胆嚢の働きと胆石の症状、治療法

胆嚢は袋状の臓器で肝臓の下に張り付くようにあります。
形は茄子のような形をしています。
胆嚢の働きは胆臓で作られた胆汁を蓄えることです。
胆汁は胆嚢は必要に応じて収縮して特に脂肪分の消化を助ける働きがあり、この胆汁の流れ道(総胆管)を通して十二指腸へ送り出し食物の消化を助けます。
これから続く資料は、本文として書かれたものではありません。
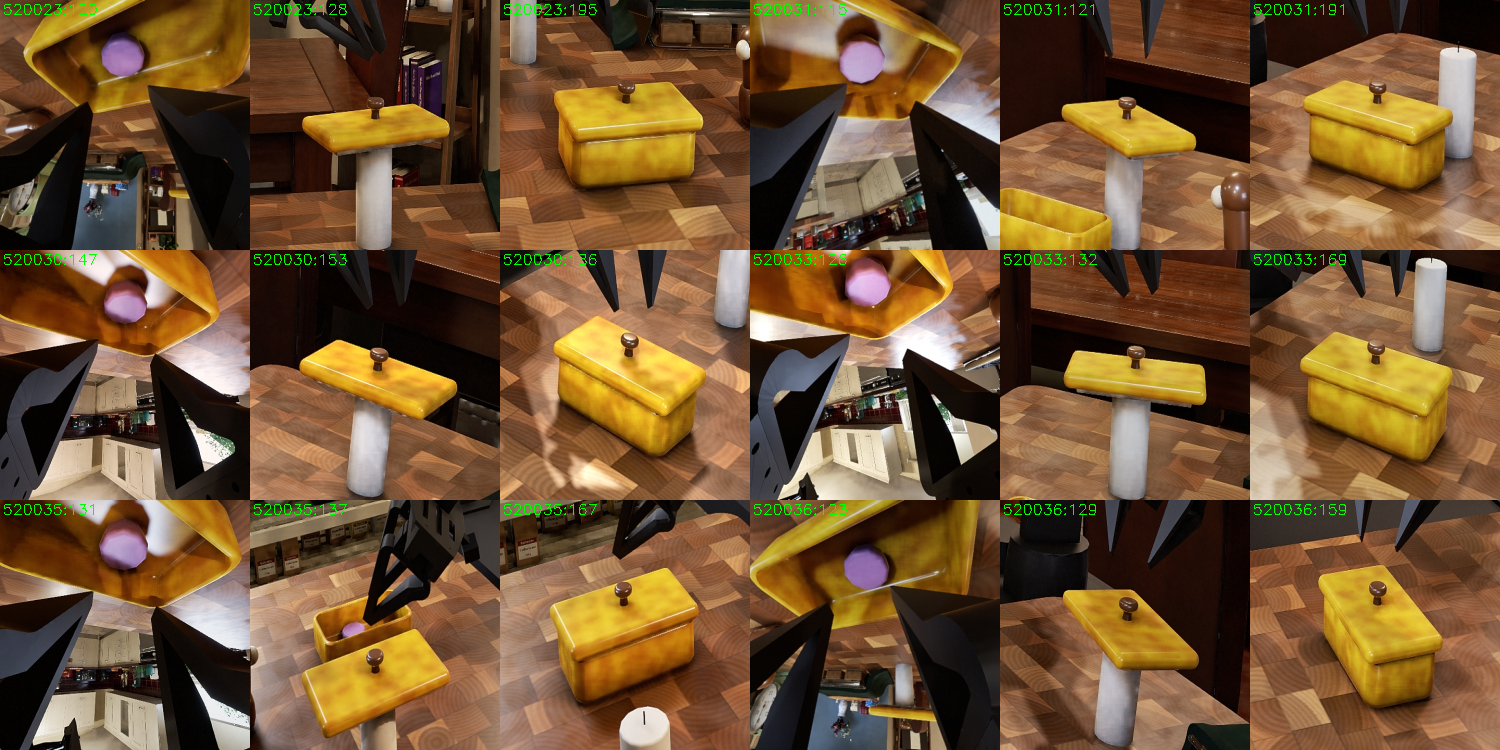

黄疸とはこの胆汁の流れがせき止められるとことで体が黄色くなります。
この胆汁の通り道(胆道)にできる石(結石)を総称して胆石といい、肝内胆管の石を肝内結石(かんないけっせき)、胆管の石を胆管結石(たんかんけっせき)、胆嚢の石を胆嚢結石(たんのうけっせき)と呼んでいます。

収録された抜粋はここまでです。